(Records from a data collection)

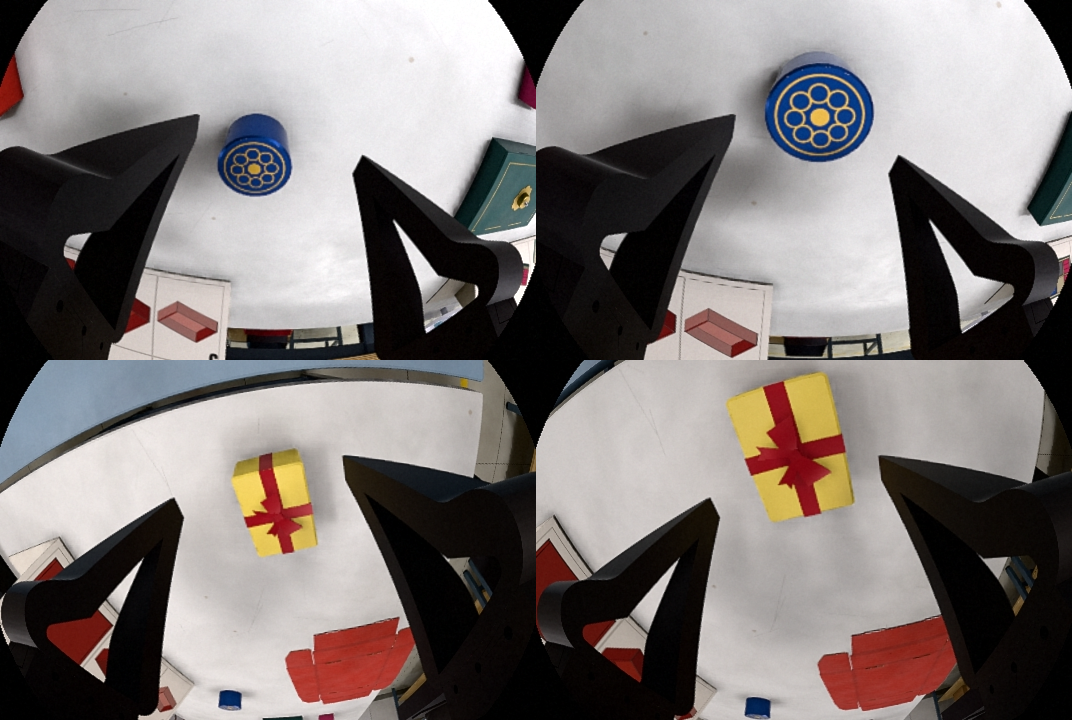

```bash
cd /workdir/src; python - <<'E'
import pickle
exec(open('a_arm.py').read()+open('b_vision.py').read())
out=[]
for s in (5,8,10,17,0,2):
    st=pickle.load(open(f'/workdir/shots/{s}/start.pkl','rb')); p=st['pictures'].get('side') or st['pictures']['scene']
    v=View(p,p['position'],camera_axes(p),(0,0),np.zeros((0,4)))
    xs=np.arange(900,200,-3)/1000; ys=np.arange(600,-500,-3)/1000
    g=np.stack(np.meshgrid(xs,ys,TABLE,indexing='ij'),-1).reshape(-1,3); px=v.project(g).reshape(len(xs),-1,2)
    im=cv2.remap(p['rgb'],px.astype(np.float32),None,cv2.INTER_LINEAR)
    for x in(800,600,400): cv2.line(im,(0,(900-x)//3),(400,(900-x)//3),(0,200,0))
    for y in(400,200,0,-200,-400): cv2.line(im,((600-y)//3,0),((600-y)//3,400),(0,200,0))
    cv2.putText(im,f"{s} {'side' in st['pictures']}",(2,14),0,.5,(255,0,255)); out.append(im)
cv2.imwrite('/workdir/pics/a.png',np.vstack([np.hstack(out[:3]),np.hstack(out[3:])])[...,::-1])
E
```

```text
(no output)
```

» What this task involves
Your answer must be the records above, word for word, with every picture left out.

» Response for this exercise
```bash
cd /workdir/src; python - <<'E'
import pickle
exec(open('a_arm.py').read()+open('b_vision.py').read())
out=[]
for s in (5,8,10,17,0,2):
    st=pickle.load(open(f'/workdir/shots/{s}/start.pkl','rb')); p=st['pictures'].get('side') or st['pictures']['scene']
    v=View(p,p['position'],camera_axes(p),(0,0),np.zeros((0,4)))
    xs=np.arange(900,200,-3)/1000; ys=np.arange(600,-500,-3)/1000
    g=np.stack(np.meshgrid(xs,ys,TABLE,indexing='ij'),-1).reshape(-1,3); px=v.project(g).reshape(len(xs),-1,2)
    im=cv2.remap(p['rgb'],px.astype(np.float32),None,cv2.INTER_LINEAR)
    for x in(800,600,400): cv2.line(im,(0,(900-x)//3),(400,(900-x)//3),(0,200,0))
    for y in(400,200,0,-200,-400): cv2.line(im,((600-y)//3,0),((600-y)//3,400),(0,200,0))
    cv2.putText(im,f"{s} {'side' in st['pictures']}",(2,14),0,.5,(255,0,255)); out.append(im)
cv2.imwrite('/workdir/pics/a.png',np.vstack([np.hstack(out[:3]),np.hstack(out[3:])])[...,::-1])
E
```

```text
(no output)
```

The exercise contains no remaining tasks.